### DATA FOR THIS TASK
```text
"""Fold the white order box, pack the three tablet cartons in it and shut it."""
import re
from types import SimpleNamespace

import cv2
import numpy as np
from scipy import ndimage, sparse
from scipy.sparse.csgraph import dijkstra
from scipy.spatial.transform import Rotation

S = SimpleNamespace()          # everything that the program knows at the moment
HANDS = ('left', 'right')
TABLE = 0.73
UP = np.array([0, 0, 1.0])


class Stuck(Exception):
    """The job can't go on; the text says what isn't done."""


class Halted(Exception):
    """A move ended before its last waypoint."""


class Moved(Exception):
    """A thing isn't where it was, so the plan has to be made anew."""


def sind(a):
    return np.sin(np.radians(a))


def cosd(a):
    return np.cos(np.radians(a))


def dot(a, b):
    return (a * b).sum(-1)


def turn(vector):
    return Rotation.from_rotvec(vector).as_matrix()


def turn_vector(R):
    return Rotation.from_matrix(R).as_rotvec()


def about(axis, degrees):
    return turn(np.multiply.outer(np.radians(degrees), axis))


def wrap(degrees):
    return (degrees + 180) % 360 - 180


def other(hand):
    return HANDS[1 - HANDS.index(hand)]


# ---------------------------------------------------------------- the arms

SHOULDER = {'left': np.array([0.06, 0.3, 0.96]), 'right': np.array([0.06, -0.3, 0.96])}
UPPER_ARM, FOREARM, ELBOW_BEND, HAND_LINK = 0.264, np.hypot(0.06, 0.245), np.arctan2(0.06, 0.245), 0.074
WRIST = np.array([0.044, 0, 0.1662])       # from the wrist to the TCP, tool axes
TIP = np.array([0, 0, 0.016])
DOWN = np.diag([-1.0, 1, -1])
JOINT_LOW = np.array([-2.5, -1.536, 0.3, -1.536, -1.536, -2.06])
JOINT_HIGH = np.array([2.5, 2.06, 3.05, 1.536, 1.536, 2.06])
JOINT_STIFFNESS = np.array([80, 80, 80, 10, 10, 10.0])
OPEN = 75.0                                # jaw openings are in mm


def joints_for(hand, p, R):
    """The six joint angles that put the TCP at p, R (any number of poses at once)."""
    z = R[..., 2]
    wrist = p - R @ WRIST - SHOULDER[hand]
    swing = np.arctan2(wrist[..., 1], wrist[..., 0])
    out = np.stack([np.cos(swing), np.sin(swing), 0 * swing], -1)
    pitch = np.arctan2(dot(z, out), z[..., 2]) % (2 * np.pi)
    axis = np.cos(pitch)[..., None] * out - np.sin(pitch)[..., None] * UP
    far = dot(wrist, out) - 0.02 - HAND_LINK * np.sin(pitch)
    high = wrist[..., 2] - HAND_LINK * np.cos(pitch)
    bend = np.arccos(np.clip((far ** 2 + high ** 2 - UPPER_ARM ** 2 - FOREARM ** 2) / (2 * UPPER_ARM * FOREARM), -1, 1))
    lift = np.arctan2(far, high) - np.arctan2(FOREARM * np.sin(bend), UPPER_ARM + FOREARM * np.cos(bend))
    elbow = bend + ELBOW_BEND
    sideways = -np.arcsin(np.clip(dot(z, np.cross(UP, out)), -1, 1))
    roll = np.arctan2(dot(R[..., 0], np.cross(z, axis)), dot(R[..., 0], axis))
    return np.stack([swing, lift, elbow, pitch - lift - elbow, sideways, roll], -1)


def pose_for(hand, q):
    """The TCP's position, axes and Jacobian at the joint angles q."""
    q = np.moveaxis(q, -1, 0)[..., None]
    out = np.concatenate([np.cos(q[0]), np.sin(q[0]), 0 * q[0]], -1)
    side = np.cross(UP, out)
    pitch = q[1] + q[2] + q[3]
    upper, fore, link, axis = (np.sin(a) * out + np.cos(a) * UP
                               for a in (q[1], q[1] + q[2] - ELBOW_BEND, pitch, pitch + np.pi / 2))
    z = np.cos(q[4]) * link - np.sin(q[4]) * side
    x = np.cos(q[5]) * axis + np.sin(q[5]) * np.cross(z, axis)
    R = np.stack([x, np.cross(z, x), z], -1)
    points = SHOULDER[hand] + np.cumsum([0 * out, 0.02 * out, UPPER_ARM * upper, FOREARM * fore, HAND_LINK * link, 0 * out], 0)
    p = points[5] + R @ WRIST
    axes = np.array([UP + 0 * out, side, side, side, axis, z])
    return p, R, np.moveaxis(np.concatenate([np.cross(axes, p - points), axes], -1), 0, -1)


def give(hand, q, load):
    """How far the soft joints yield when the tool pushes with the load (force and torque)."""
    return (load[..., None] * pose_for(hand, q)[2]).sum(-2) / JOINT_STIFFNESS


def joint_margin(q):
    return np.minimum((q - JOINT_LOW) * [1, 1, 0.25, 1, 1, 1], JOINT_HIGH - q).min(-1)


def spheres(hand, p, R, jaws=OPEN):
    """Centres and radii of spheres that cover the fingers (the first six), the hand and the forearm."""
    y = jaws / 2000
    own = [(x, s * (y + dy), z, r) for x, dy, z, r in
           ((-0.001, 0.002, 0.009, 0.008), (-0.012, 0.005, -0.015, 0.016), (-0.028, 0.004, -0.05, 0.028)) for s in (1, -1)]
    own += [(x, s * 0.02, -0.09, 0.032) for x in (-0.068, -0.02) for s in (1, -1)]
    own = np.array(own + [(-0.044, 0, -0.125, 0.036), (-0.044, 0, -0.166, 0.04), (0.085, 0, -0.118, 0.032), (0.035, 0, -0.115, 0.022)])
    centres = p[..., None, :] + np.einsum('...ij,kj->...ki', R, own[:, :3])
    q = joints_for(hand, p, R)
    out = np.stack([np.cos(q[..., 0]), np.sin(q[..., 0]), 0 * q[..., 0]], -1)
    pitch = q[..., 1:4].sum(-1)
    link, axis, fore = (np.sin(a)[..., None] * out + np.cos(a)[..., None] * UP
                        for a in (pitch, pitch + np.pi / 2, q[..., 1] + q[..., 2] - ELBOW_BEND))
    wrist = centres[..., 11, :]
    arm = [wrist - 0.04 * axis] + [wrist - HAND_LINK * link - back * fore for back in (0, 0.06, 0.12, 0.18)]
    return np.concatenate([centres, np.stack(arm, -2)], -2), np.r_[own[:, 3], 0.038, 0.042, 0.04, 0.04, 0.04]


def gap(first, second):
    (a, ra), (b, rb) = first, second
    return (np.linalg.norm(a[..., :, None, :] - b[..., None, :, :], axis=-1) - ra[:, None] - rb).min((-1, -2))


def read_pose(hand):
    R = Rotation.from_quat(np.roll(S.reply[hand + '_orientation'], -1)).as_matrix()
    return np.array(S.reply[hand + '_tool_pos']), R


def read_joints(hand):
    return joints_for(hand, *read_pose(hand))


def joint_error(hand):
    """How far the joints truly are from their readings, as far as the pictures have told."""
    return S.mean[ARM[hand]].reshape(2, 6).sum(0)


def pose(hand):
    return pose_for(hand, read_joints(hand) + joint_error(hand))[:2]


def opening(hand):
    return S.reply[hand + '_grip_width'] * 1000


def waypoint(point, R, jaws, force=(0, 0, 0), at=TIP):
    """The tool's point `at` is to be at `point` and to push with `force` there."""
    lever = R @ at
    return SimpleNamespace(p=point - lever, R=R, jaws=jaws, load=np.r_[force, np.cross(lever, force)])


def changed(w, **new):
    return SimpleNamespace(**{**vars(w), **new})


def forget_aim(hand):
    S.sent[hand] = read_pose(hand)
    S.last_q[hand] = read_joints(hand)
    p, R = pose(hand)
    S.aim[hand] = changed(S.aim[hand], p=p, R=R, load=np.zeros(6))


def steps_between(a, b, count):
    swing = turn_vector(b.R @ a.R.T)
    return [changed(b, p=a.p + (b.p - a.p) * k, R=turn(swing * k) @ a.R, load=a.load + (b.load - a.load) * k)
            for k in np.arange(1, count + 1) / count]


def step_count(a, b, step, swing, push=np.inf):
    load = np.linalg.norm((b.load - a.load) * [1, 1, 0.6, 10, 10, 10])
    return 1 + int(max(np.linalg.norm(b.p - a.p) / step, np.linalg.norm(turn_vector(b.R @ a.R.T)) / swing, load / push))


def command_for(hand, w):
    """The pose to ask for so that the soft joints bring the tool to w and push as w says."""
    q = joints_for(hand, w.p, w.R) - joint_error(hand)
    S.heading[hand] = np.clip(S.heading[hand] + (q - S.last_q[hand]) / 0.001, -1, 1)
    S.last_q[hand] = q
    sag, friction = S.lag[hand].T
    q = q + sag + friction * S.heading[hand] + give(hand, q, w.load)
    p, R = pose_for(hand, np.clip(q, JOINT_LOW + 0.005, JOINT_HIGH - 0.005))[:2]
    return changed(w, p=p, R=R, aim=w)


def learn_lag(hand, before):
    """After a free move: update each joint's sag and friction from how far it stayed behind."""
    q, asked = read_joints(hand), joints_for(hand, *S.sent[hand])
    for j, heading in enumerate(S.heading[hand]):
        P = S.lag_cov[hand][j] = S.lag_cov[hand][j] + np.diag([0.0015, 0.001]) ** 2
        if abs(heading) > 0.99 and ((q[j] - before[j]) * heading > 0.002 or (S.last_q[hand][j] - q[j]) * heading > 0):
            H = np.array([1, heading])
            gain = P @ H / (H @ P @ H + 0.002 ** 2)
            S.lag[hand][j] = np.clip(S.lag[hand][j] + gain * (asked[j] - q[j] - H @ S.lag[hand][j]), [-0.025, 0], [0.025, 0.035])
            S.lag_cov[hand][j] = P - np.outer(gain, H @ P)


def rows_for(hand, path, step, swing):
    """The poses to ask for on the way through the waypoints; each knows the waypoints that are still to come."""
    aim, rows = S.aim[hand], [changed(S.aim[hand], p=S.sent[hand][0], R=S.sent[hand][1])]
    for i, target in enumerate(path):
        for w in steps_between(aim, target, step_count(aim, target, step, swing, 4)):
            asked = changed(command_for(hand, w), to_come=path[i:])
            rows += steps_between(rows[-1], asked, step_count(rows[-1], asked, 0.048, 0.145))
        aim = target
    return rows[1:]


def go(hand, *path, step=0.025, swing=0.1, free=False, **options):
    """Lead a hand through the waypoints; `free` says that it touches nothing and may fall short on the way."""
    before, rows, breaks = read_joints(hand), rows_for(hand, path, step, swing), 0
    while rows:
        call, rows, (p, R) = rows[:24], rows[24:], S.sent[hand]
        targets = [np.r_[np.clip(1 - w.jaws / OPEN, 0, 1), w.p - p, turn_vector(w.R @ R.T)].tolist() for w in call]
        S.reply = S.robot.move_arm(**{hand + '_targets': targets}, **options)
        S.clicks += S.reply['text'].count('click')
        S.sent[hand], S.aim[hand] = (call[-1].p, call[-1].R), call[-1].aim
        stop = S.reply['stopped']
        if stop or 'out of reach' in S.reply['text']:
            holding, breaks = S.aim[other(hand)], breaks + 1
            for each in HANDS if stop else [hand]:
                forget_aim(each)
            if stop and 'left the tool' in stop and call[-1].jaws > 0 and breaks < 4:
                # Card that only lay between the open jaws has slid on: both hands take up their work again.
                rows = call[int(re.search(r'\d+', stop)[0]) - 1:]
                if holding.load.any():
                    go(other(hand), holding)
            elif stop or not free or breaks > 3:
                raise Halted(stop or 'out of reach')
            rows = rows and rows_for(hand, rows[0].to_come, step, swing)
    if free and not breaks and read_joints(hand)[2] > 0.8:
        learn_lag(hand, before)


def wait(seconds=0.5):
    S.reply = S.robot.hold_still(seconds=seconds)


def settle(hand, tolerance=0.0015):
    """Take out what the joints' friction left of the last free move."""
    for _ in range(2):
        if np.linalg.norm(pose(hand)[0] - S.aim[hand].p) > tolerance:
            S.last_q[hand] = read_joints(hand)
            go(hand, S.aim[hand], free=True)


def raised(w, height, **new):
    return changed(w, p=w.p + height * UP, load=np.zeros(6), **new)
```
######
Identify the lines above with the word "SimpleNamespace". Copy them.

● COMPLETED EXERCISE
from types import SimpleNamespace
S = SimpleNamespace()          # everything that the program knows at the moment
    return SimpleNamespace(p=point - lever, R=R, jaws=jaws, load=np.r_[force, np.cross(lever, force)])
    return SimpleNamespace(**{**vars(w), **new})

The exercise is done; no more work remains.